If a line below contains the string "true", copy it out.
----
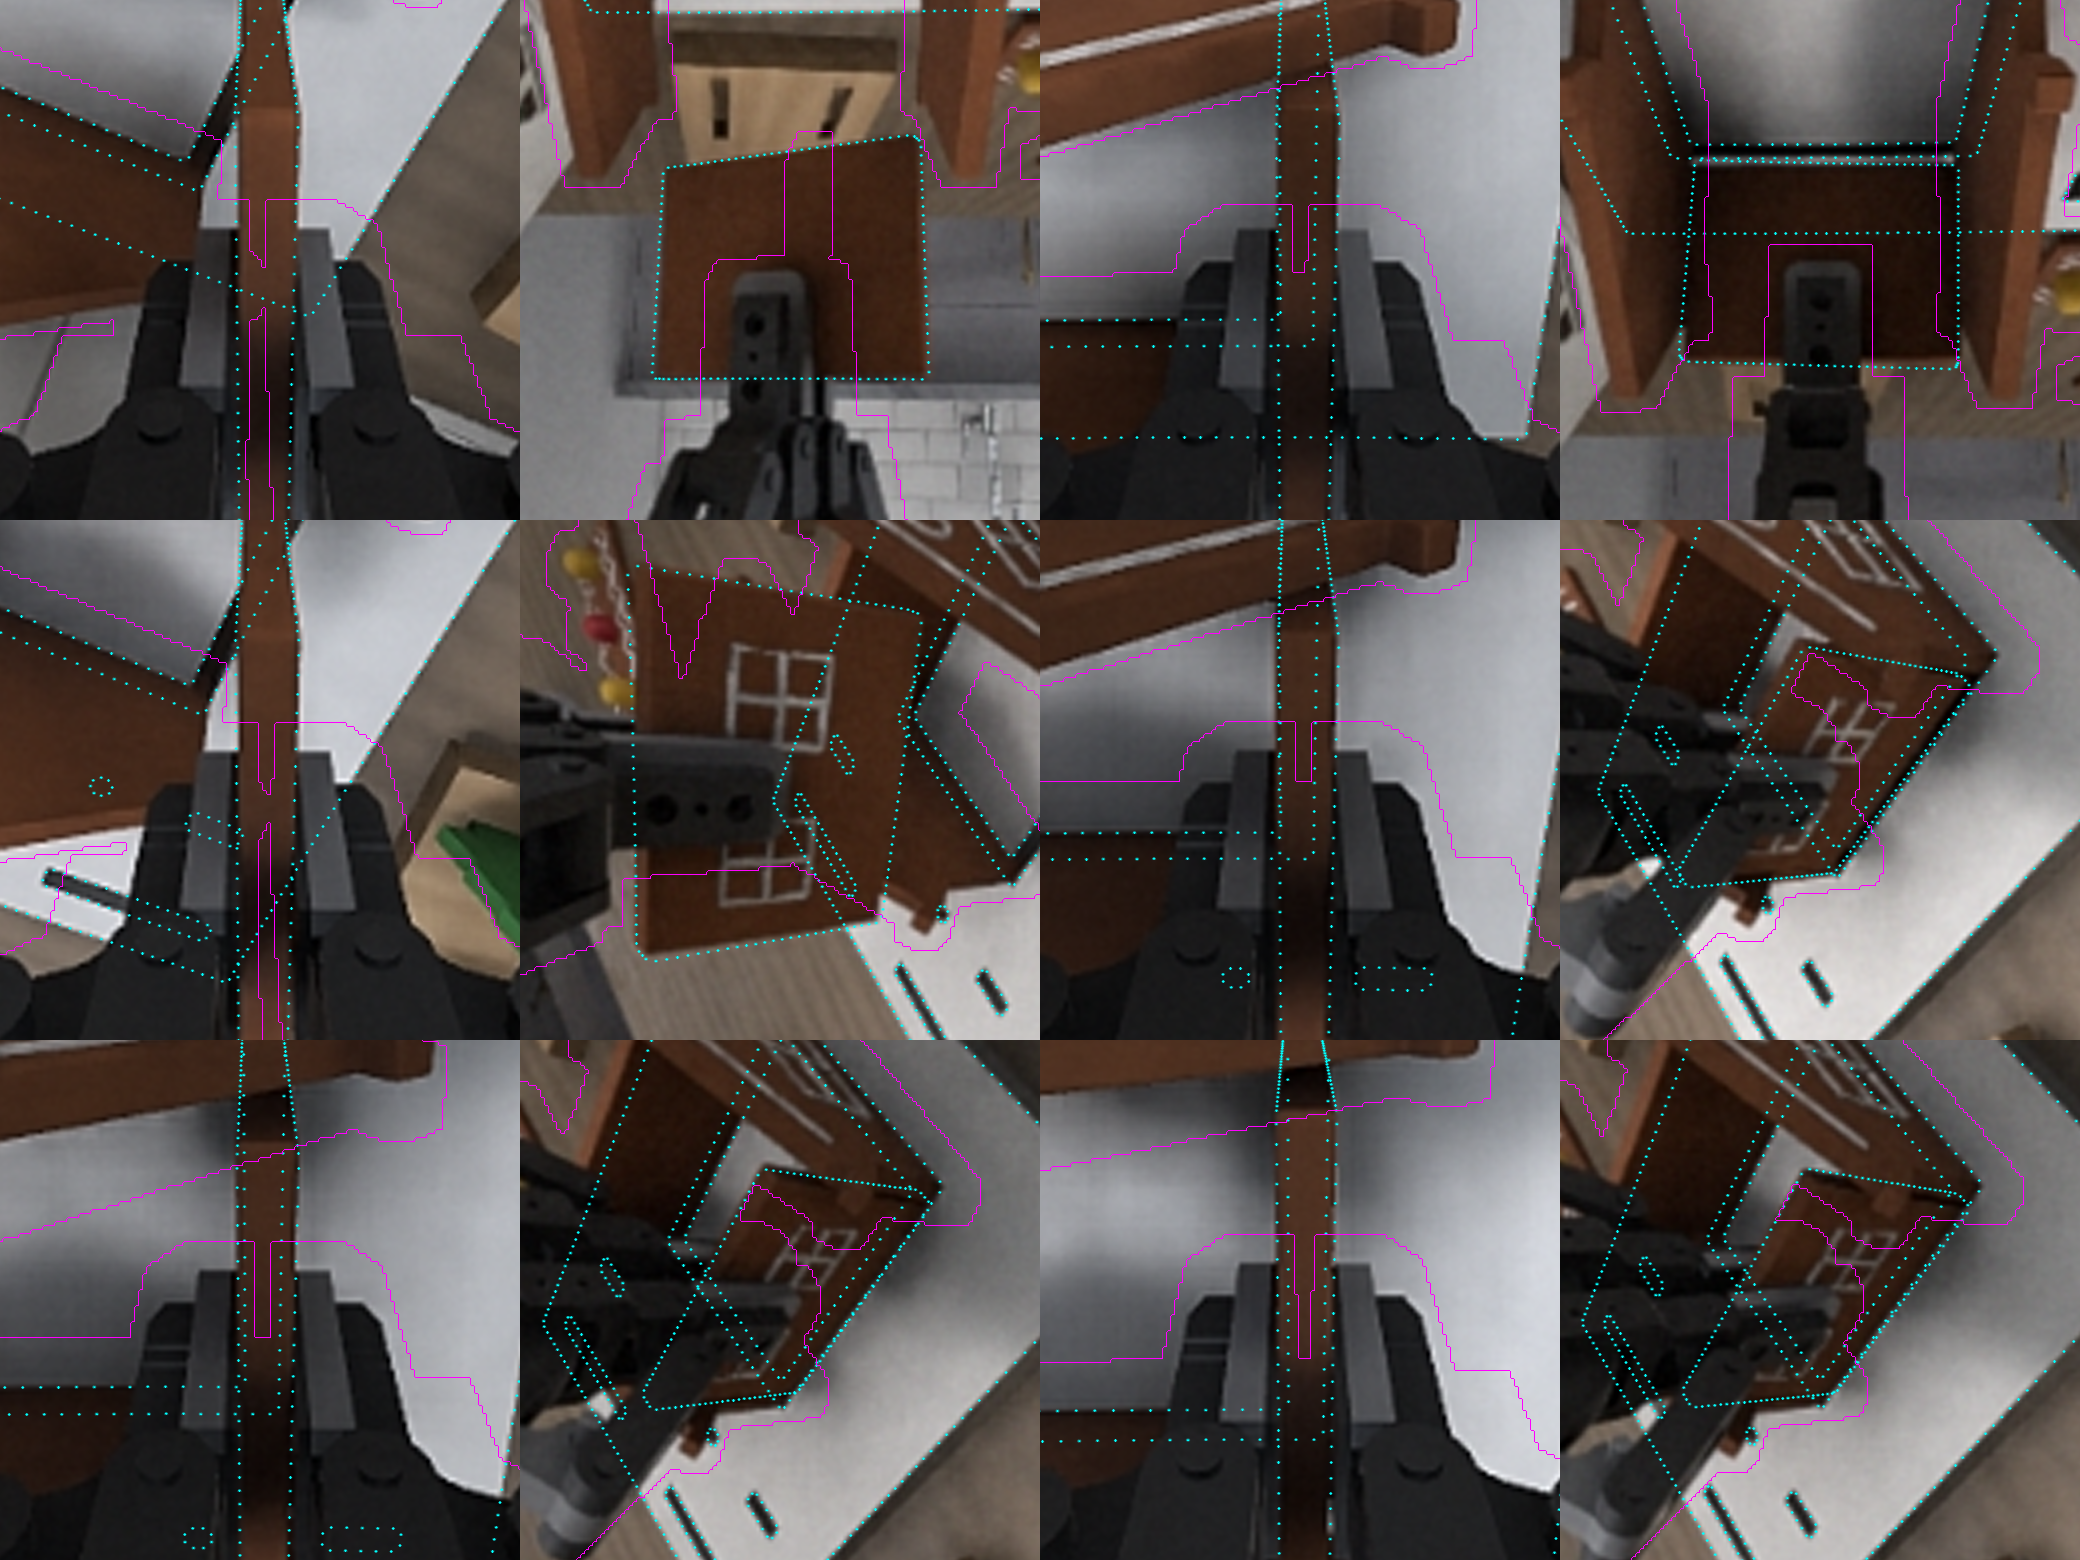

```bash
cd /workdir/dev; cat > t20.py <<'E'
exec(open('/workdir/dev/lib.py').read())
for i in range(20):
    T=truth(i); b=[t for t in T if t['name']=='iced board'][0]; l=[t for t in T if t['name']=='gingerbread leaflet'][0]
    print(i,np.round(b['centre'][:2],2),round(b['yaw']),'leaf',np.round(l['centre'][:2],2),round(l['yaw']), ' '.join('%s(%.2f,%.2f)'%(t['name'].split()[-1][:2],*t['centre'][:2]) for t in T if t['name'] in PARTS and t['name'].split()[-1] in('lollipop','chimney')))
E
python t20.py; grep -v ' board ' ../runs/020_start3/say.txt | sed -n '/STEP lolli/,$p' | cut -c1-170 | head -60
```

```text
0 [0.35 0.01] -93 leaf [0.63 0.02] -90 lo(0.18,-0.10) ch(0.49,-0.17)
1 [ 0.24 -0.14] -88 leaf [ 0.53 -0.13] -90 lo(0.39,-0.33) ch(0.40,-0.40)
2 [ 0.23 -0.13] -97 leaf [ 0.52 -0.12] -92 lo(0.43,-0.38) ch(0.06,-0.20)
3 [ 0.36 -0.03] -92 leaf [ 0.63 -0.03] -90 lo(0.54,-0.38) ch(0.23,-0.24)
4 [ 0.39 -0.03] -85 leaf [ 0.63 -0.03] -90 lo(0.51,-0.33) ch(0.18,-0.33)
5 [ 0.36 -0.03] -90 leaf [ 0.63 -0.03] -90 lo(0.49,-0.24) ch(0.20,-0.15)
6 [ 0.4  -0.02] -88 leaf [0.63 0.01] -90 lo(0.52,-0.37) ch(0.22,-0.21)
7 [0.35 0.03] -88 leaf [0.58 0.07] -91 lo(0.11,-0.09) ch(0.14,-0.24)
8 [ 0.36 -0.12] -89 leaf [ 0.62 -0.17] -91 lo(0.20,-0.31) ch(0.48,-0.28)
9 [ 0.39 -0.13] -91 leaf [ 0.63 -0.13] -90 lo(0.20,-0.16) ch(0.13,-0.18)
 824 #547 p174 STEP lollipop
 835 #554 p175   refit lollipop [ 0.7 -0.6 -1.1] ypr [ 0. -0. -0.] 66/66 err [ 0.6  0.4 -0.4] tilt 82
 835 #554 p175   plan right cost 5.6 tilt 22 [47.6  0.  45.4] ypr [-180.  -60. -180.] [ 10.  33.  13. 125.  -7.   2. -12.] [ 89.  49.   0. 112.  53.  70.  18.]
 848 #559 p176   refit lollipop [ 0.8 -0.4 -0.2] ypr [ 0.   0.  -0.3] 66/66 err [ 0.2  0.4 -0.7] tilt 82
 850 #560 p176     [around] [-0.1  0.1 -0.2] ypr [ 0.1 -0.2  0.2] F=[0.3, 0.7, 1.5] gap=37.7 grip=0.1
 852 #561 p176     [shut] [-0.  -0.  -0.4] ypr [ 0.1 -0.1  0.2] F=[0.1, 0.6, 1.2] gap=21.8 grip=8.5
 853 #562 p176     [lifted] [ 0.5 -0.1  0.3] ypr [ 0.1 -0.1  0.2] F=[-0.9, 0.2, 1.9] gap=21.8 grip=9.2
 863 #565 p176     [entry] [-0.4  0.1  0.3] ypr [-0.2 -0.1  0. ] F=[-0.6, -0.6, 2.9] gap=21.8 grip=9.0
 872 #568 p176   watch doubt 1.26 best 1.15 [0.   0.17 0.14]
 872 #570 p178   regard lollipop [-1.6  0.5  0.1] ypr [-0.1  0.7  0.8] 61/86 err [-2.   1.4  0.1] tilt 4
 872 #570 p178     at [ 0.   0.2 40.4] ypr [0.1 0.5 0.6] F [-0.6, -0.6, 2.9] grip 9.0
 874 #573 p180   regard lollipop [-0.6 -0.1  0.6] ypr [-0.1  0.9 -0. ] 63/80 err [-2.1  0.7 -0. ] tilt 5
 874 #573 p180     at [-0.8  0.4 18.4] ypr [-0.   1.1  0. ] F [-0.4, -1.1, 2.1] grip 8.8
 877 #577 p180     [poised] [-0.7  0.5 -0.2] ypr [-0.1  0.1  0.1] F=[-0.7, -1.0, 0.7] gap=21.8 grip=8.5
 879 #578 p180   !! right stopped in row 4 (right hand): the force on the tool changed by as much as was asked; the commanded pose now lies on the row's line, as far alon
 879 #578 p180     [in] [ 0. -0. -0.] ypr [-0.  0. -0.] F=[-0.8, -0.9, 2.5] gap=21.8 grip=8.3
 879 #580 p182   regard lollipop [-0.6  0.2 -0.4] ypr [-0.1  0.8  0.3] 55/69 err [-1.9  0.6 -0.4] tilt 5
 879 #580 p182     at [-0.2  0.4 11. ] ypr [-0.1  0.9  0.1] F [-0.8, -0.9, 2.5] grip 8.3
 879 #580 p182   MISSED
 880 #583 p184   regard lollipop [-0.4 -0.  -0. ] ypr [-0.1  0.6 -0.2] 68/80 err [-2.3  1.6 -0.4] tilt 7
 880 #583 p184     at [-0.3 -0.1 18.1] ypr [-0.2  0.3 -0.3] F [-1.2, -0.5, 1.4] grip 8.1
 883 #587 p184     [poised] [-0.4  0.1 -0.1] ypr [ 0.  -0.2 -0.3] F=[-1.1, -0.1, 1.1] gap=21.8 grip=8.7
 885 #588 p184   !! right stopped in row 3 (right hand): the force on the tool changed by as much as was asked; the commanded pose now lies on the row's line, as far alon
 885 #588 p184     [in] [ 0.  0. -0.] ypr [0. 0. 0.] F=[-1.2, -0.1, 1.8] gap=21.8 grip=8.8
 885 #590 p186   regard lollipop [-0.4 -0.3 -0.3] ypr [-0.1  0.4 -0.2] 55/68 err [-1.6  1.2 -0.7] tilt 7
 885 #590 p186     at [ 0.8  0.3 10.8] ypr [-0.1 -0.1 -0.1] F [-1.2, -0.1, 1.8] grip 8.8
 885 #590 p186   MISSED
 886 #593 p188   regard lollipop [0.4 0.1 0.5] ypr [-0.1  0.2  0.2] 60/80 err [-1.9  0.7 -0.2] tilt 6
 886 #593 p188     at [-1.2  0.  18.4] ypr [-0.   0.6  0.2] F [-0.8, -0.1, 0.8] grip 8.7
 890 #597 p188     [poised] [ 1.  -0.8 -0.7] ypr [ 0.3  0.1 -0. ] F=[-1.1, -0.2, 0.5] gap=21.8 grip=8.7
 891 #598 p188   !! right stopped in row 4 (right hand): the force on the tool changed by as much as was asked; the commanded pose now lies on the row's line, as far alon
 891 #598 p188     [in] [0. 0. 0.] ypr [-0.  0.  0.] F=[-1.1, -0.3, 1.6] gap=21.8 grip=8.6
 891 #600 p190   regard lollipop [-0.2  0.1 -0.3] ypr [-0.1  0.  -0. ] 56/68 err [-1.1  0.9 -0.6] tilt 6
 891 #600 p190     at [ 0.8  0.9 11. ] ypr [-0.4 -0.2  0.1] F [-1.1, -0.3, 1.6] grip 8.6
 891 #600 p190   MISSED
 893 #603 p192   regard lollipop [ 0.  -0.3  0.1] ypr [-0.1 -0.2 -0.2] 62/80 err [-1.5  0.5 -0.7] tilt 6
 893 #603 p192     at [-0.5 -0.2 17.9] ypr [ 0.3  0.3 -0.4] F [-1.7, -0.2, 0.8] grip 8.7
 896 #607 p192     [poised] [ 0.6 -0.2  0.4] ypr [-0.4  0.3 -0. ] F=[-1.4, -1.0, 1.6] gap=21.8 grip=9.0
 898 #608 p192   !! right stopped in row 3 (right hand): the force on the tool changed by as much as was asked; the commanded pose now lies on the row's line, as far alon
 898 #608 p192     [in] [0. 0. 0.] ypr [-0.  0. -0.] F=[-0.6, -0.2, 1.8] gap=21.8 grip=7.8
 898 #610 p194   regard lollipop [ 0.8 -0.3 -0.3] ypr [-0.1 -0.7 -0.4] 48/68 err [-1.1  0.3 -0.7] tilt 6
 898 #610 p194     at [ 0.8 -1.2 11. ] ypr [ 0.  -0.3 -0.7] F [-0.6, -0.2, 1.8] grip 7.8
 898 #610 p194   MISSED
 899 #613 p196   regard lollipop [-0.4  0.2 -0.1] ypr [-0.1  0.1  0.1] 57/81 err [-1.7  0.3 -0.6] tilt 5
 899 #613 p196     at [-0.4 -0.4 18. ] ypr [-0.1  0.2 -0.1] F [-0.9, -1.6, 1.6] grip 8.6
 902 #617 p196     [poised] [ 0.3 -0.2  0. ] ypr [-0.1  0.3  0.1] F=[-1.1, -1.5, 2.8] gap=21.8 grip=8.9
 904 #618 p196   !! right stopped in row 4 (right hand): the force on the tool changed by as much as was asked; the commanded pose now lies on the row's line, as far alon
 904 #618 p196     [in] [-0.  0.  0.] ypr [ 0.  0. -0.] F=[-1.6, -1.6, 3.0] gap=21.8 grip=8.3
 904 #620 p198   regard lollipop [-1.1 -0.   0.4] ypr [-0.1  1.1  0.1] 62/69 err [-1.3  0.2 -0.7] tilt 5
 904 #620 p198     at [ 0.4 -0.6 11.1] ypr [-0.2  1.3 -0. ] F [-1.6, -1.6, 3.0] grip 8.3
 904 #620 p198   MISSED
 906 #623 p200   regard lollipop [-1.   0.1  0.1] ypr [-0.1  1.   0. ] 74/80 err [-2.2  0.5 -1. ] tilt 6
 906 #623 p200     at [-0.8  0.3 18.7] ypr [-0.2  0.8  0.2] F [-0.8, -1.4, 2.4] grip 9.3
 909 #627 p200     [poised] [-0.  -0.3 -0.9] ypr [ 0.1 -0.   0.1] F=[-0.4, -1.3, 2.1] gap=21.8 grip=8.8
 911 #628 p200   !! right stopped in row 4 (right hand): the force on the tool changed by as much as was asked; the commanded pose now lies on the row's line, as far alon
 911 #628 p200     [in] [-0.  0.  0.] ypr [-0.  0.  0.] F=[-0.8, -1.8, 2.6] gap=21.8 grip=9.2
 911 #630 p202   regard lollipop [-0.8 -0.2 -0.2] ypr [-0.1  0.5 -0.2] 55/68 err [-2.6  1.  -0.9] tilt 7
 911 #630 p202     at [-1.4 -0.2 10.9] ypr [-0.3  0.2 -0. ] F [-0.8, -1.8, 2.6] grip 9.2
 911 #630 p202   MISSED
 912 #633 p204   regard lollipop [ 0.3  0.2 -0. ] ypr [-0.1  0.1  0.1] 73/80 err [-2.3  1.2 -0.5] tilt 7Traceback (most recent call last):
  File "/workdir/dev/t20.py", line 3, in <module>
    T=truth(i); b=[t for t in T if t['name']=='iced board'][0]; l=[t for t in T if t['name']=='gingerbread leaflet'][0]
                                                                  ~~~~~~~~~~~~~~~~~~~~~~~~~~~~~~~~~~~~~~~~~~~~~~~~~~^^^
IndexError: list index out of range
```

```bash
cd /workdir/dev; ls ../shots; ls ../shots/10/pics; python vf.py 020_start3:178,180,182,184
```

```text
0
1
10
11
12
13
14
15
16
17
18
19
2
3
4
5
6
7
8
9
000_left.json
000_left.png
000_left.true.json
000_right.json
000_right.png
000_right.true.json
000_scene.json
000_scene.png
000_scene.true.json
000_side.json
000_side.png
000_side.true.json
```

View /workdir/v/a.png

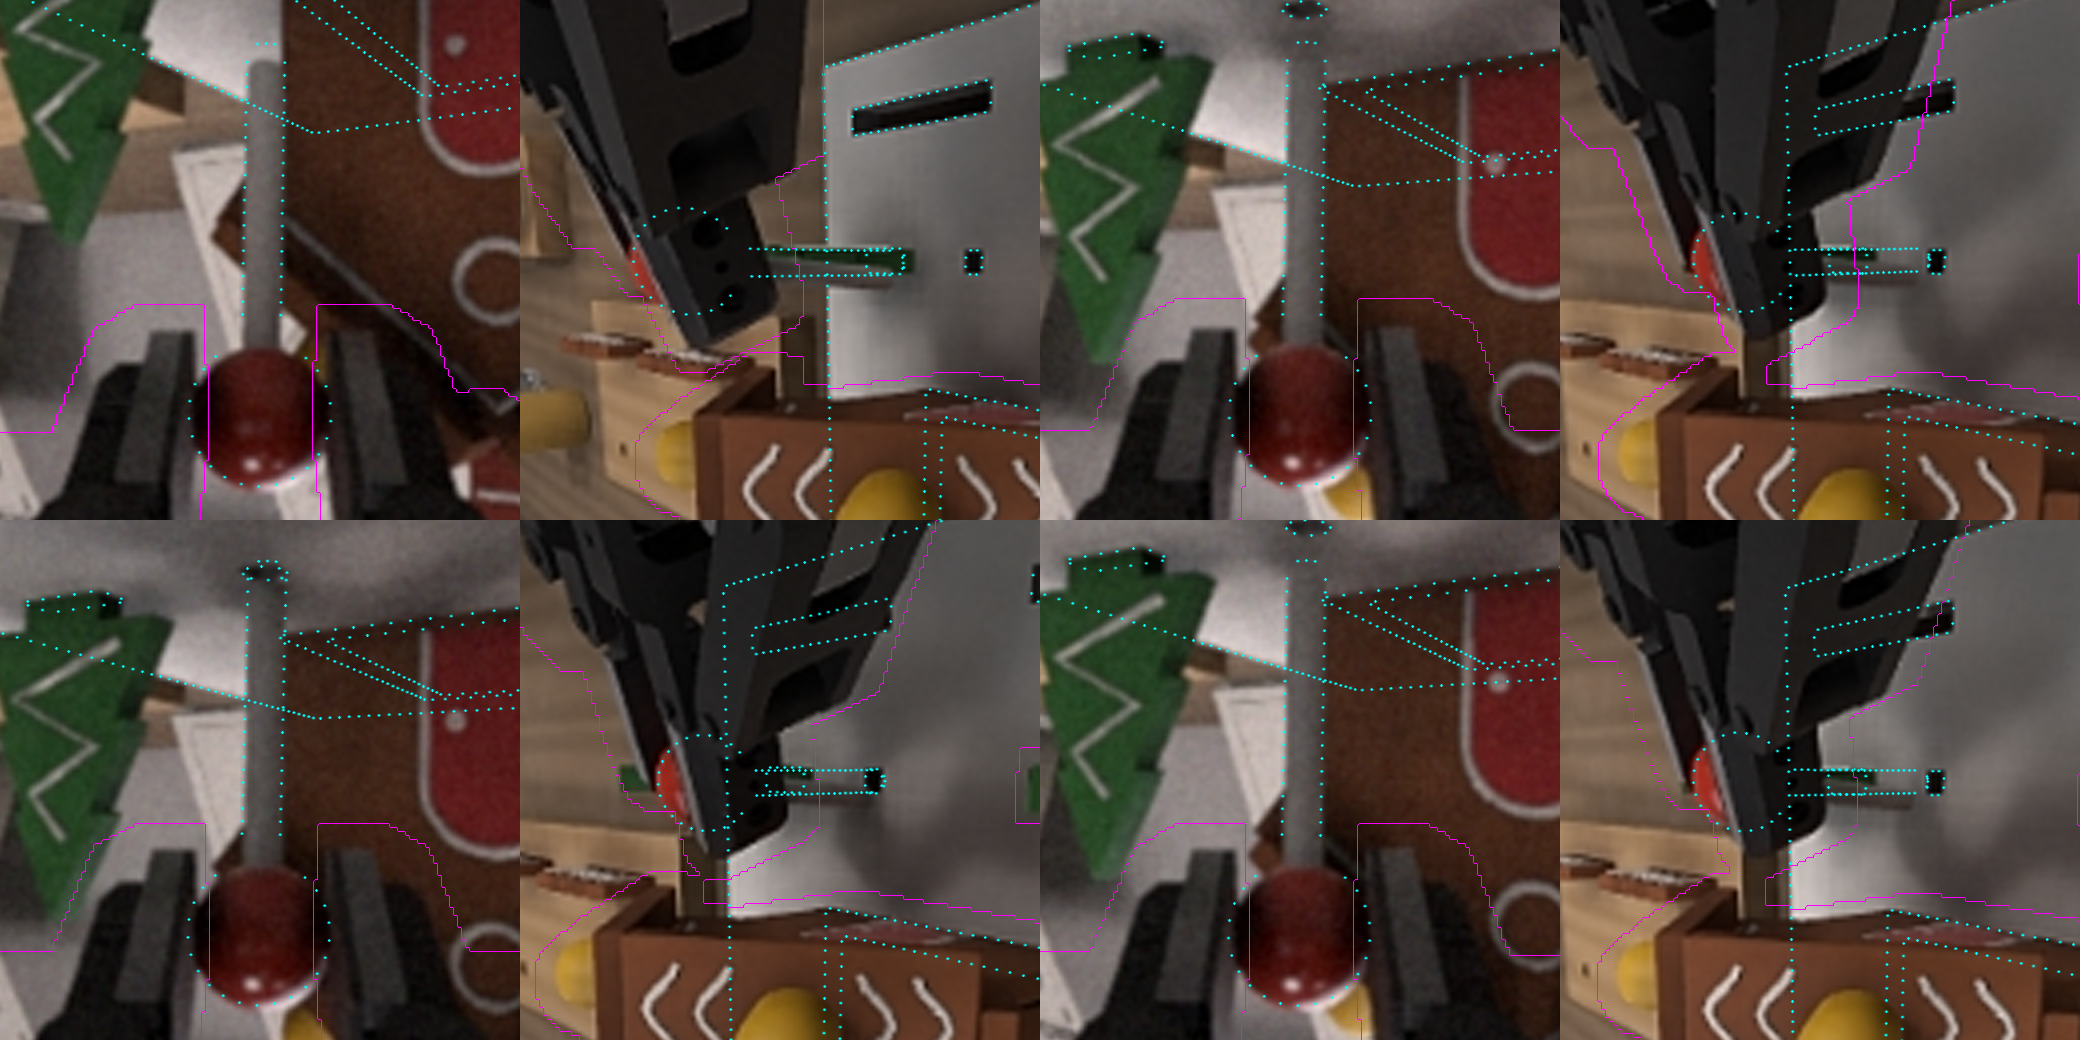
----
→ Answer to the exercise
000_left.true.json
000_right.true.json
000_scene.true.json
000_side.true.json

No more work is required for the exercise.